Dillinger's average take during his "Midwest Crime Wave" was $27,700. In 2008 dollars, that's nearly a half million dollars ($456,000). That may explain the out-of-hand violence bank robbers used in those days -- in 1930, a bank employee had a 40% chance of being killed, wounded, beaten, tied up, or taken hostage. (source)

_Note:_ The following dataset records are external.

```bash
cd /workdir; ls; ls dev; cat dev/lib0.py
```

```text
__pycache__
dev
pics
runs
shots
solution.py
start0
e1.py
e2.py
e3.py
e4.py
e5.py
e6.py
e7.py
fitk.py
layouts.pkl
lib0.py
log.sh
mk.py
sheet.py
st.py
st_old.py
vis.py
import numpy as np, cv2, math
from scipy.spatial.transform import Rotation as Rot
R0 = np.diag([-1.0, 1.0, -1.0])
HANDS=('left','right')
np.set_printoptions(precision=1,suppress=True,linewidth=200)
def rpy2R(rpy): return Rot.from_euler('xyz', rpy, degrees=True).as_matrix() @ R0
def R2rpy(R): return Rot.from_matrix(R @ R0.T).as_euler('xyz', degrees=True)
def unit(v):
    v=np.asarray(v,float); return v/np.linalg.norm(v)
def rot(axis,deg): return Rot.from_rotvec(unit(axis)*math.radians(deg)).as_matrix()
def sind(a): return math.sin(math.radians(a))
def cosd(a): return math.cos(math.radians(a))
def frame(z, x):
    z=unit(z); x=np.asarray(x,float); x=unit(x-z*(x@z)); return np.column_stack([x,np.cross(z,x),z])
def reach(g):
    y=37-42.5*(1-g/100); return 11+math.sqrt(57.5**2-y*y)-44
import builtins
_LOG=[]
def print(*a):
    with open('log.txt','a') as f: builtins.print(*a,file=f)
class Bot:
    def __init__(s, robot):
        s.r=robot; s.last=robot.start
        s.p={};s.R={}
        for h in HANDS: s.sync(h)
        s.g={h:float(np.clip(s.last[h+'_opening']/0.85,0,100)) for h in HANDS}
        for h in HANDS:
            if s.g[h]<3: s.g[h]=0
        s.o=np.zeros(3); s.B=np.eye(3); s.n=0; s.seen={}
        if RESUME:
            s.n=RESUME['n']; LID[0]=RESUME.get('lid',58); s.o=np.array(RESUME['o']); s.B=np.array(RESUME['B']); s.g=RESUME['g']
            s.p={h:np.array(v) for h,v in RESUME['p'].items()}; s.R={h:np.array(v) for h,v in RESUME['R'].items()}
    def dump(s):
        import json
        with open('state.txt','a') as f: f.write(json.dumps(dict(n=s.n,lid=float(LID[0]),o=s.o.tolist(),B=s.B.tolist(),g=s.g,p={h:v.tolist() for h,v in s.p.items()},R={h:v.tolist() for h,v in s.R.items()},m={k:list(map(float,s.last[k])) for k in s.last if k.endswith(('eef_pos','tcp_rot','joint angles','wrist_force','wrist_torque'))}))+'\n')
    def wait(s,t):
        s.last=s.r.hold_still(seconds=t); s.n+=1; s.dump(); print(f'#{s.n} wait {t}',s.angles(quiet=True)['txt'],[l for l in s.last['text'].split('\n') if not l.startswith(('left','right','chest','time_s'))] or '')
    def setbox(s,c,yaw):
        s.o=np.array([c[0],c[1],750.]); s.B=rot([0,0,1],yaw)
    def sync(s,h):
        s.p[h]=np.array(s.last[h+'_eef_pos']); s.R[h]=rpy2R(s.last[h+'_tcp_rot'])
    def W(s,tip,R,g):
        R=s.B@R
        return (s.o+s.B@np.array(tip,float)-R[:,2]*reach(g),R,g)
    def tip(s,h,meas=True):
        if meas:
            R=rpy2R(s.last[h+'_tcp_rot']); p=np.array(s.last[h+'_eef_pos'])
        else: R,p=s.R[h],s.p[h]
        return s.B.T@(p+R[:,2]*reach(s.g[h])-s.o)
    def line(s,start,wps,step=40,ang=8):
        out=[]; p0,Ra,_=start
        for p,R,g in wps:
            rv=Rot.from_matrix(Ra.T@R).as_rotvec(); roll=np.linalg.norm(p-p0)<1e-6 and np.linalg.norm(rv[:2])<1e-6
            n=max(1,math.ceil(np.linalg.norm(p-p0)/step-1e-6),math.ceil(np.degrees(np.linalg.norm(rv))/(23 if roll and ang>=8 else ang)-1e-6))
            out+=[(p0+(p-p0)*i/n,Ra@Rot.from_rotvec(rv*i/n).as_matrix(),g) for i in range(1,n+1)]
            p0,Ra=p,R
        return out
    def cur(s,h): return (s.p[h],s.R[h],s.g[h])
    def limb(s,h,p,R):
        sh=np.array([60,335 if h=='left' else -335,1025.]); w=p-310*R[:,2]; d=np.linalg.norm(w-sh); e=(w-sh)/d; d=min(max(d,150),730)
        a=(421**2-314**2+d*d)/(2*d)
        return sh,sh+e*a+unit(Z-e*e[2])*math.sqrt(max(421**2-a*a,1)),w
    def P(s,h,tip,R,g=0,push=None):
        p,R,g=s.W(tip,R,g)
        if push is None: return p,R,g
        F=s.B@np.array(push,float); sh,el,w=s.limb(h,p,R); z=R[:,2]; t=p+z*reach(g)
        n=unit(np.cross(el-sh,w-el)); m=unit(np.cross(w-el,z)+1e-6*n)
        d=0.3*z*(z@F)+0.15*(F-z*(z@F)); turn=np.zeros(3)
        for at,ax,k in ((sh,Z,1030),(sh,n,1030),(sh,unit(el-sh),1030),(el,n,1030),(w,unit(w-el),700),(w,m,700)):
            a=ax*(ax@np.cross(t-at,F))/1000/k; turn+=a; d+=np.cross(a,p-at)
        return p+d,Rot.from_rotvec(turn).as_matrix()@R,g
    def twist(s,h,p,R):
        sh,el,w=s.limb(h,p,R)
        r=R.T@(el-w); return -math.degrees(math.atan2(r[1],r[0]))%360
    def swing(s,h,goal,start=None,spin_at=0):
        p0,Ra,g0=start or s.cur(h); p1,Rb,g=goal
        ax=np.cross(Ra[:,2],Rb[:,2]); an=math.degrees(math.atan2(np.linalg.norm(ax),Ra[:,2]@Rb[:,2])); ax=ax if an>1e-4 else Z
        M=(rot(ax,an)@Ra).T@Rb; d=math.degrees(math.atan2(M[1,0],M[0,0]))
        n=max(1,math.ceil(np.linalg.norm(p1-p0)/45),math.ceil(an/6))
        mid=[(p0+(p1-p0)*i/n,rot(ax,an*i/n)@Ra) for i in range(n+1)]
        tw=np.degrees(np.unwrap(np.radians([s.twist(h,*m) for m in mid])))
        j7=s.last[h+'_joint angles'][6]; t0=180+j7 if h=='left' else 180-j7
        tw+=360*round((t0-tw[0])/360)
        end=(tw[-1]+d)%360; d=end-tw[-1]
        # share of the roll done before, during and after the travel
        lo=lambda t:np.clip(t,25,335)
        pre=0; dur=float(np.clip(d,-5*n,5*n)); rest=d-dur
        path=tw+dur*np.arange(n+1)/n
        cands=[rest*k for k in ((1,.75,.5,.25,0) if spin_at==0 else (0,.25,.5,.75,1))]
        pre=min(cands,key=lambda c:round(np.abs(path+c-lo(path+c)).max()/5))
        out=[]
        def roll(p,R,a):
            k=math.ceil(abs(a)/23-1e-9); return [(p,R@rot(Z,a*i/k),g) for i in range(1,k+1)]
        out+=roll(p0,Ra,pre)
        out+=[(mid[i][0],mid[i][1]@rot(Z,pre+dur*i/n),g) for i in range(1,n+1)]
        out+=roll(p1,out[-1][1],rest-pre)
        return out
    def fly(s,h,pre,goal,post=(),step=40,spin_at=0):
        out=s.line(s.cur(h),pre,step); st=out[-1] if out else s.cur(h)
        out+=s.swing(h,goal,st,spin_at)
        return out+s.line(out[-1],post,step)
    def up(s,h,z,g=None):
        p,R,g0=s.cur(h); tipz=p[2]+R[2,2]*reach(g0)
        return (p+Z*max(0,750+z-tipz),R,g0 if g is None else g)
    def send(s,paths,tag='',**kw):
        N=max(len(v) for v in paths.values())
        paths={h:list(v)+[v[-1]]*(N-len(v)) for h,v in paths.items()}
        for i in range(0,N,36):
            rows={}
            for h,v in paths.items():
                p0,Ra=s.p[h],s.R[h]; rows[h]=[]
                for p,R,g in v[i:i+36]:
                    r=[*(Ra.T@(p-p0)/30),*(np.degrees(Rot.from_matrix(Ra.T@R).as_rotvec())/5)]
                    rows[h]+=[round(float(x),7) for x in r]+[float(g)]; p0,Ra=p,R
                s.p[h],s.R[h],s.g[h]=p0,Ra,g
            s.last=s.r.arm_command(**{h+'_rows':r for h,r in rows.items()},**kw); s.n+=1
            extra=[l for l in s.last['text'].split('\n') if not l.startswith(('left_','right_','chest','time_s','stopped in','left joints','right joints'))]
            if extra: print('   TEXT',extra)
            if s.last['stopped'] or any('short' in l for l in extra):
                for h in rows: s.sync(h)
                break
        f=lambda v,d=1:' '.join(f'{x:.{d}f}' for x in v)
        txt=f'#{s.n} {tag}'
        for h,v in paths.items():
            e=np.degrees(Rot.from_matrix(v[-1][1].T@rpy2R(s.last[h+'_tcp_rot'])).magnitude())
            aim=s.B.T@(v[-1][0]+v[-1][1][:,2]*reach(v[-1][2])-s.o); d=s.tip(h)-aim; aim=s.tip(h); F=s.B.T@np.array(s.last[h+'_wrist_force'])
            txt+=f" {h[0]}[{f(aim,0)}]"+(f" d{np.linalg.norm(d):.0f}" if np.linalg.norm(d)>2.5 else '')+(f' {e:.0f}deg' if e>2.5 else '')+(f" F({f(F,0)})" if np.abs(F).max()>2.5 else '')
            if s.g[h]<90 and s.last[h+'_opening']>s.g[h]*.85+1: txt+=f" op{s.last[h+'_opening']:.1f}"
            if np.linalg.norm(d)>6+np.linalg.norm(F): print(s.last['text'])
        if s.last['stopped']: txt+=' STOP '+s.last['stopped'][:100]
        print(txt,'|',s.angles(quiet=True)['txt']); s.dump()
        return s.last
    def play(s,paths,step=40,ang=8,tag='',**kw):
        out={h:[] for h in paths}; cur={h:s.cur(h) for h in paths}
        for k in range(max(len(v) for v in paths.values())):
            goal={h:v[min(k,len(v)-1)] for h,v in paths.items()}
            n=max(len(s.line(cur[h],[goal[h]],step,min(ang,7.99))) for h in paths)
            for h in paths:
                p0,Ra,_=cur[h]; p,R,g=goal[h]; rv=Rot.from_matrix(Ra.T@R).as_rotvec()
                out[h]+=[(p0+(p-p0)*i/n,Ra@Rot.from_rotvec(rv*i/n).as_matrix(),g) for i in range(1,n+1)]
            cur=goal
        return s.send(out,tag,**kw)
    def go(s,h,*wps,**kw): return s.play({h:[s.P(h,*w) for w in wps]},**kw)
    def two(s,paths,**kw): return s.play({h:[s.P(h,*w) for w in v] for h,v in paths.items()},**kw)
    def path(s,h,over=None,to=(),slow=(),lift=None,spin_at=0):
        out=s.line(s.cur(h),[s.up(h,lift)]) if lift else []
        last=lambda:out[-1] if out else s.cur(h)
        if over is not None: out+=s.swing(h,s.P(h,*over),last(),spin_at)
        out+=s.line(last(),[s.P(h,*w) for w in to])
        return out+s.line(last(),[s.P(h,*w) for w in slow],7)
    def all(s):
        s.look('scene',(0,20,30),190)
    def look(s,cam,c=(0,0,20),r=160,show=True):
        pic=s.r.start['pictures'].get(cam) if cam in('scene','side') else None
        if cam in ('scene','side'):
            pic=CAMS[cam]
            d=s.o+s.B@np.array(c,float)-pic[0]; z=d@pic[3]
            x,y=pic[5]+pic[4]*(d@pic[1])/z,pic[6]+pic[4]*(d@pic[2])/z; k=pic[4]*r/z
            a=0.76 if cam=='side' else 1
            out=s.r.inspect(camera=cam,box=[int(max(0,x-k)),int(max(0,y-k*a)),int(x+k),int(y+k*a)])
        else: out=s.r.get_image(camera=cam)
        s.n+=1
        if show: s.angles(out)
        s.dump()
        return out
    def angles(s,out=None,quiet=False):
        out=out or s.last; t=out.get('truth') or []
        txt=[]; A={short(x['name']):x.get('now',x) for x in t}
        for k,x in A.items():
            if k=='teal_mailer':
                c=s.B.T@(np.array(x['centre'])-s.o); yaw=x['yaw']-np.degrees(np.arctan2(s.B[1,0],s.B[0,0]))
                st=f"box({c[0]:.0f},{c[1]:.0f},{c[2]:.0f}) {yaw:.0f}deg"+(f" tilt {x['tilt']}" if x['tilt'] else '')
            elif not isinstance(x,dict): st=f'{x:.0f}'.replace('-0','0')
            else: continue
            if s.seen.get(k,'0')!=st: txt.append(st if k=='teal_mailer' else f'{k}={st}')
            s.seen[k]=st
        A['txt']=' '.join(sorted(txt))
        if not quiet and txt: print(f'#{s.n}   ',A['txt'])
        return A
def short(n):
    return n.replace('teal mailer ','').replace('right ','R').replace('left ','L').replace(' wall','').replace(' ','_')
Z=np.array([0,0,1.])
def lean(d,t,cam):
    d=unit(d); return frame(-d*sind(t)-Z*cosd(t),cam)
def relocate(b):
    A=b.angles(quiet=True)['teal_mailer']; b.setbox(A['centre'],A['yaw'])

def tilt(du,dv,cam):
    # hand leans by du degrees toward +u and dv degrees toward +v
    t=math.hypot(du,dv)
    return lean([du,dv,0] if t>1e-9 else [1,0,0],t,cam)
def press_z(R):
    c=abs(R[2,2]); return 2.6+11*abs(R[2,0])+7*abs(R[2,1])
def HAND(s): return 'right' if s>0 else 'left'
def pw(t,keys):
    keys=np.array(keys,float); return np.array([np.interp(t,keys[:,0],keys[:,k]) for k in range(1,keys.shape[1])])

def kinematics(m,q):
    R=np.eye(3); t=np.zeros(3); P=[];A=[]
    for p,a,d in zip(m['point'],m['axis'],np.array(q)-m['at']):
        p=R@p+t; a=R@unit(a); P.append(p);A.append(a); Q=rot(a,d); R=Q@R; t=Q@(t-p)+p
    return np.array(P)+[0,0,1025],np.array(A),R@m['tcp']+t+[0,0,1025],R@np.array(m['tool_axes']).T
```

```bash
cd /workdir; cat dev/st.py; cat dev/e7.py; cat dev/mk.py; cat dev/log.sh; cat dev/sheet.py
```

Today the average take from a bank heist is less than $5,000, and your chance of getting caught is higher than in almost any other crime - about 3 in 5. (source)
posted by stupidsexyFlanders at 10:01 AM on June 25, 2009 [2 favorites]


In 1930, a bank employee had a 40% chance of being killed, wounded, beaten, tied up, or taken hostage.

Whoops, that should read, a bank employee or customer involved in a robbery...
posted by stupidsexyFlanders at 10:03 AM on June 25, 2009


Somewhat tangentially, the Michael Mann film has a screenplay written by the Irish novelist Ronan Bennett, who was himself arrested and wrongly imprisoned during The Troubles.
posted by hydatius at 10:40 AM on June 25, 2009


I'm trying to think of the last criminal who became a celebrity. Not just notorious, but an actual celebrated celebrity. That sort of trailed off in the 40s, no? How come? Or, maybe more accurately, what about the late 19th and early 20th centuries led people to celebrate daring, though often violent criminals, and what change has occurred that makes us feel icky about it today?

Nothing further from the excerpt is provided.